Les œuvres d’Hélène Duclos se déploient comme des paysages vivants, à la croisée de l’artisanat et de l’expérimentation artistique. Avec plus de 25 ans de pratique, elle explore des formes variées telles que la peinture, la gravure, la broderie et le court-métrage d'animation, créant ainsi des univers hybrides où les frontières entre l’humain, l’animal et la nature se floutent.

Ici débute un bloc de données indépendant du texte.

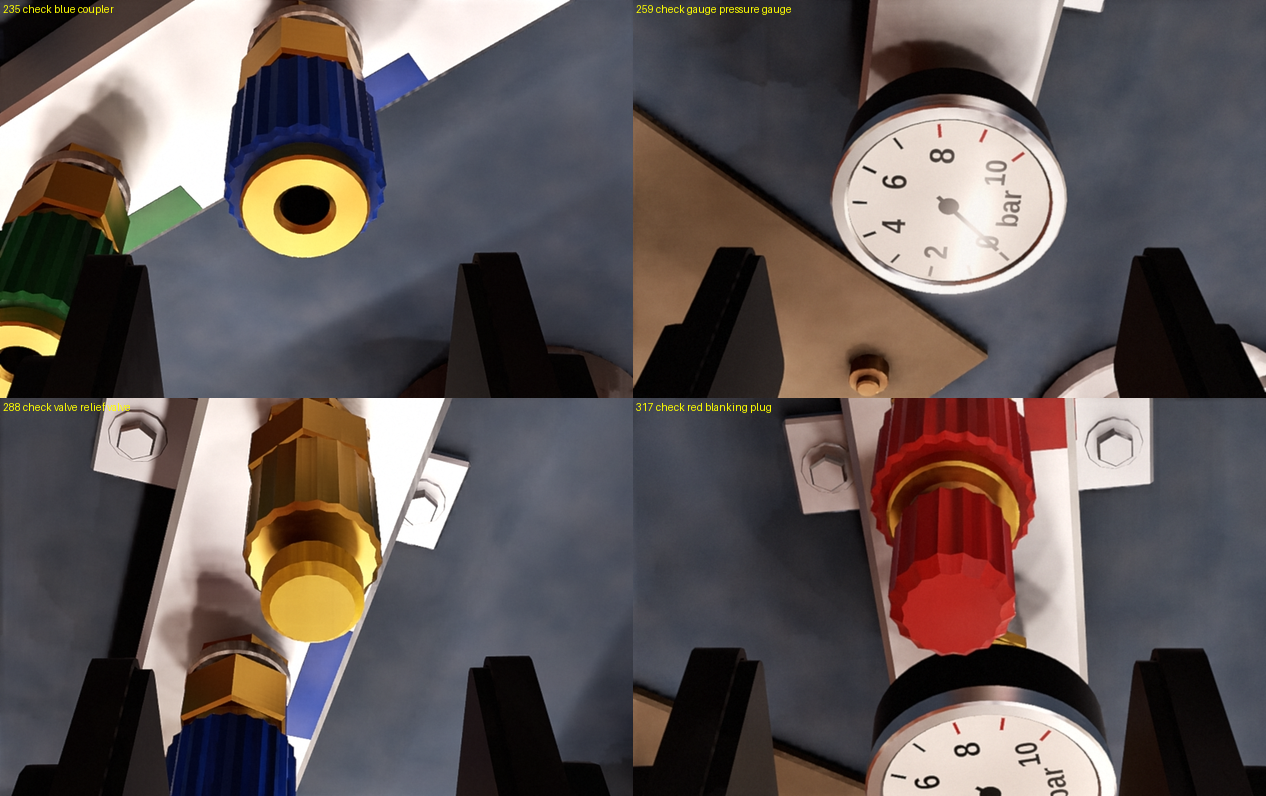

C'est à travers des thématiques qui résonnent avec notre époque, qu'Hélène Duclos aborde les notions de temps, d'espace et d'états modifiés de conscience. En intégrant des pratiques comme l’hypnose dans son processus créatif, elle développe une approche qui nourrit des réflexions personnelles et sociétales. Ses œuvres, peuplées de personnages singuliers, sont profondément ancrées dans les réalités du monde et interrogent les enjeux contemporains tels que la maternité, l'écoféminisme, l'impermanence, les rituels et notre lien à la nature.


Au cœur de sa démarche se trouve un échange constant avec d’autres artistes et le public. L'artiste valorise le partage et la collaboration, animant des ateliers participatifs et encourageant des dialogues créatifs. Son art, en perpétuelle évolution, se nourrit des rencontres et des influences, offrant ainsi un espace de transformation et de découverte. Chaque création devient alors une invitation à explorer de nouvelles perspectives et à engager une réflexion collective sur notre environnement et notre humanité.



© lhommequitremble


Peux-tu nous parler de ton parcours ?


Mon système sensible a pris ses racines en Seine-et-Marne, entre la forêt de Fontainebleau et la Seine, et j’ai hérité de mon grand-père paternel, bijoutier-joaillier-horloger-orfèvre, d’une prédisposition pour la minutie. Je suis entrée aux Arts appliqués dans la section design textile, spécialisation tissage à l’école Duperré à Paris. Je me suis ensuite intéressée à la poésie contemporaine, au spectacle vivant et j’ai démarré mon activité d’artiste à Montpellier, en créant des costumes et en fabriquant des sculptures-décors. Ensuite, la rencontre avec Hélène Laflamme, peintre, et Michel de Mayer, facteur de clavecin dans la Drôme, m’a amenée à la peinture. Auprès d’eux, j’ai appris la peinture à l’huile sur bois enduit durant deux ans. J’ai complété mon apprentissage par un séjour de trois mois auprès d’un maître-laqueur à Ho-Chi-Minh-Ville. Je me suis formée à la gravure taille-douce des années plus tard, auprès de Pascal Fontan, au musée de l’imprimerie de Nantes. Entre-temps, j’ai fait naufrage au large du Sénégal, j’ai habité dans une petite maison sans eau ni électricité dans la Drôme, puis dans une maison normale, j’ai eu deux enfants, j’ai déménagé à Nantes dans un appartement. J’ai occupé une vingtaine d’ateliers différents. J’expose mes travaux depuis plus de 25 ans. J’ai passé un DNSEP et j’ai suivi une formation en hypnose ericksonienne. Je mène régulièrement des ateliers auprès d’enfants, de jeunes, d’adultes. Je m’implique ponctuellement dans des collectifs pour avancer sur la question de la rémunération des artistes-auteurs.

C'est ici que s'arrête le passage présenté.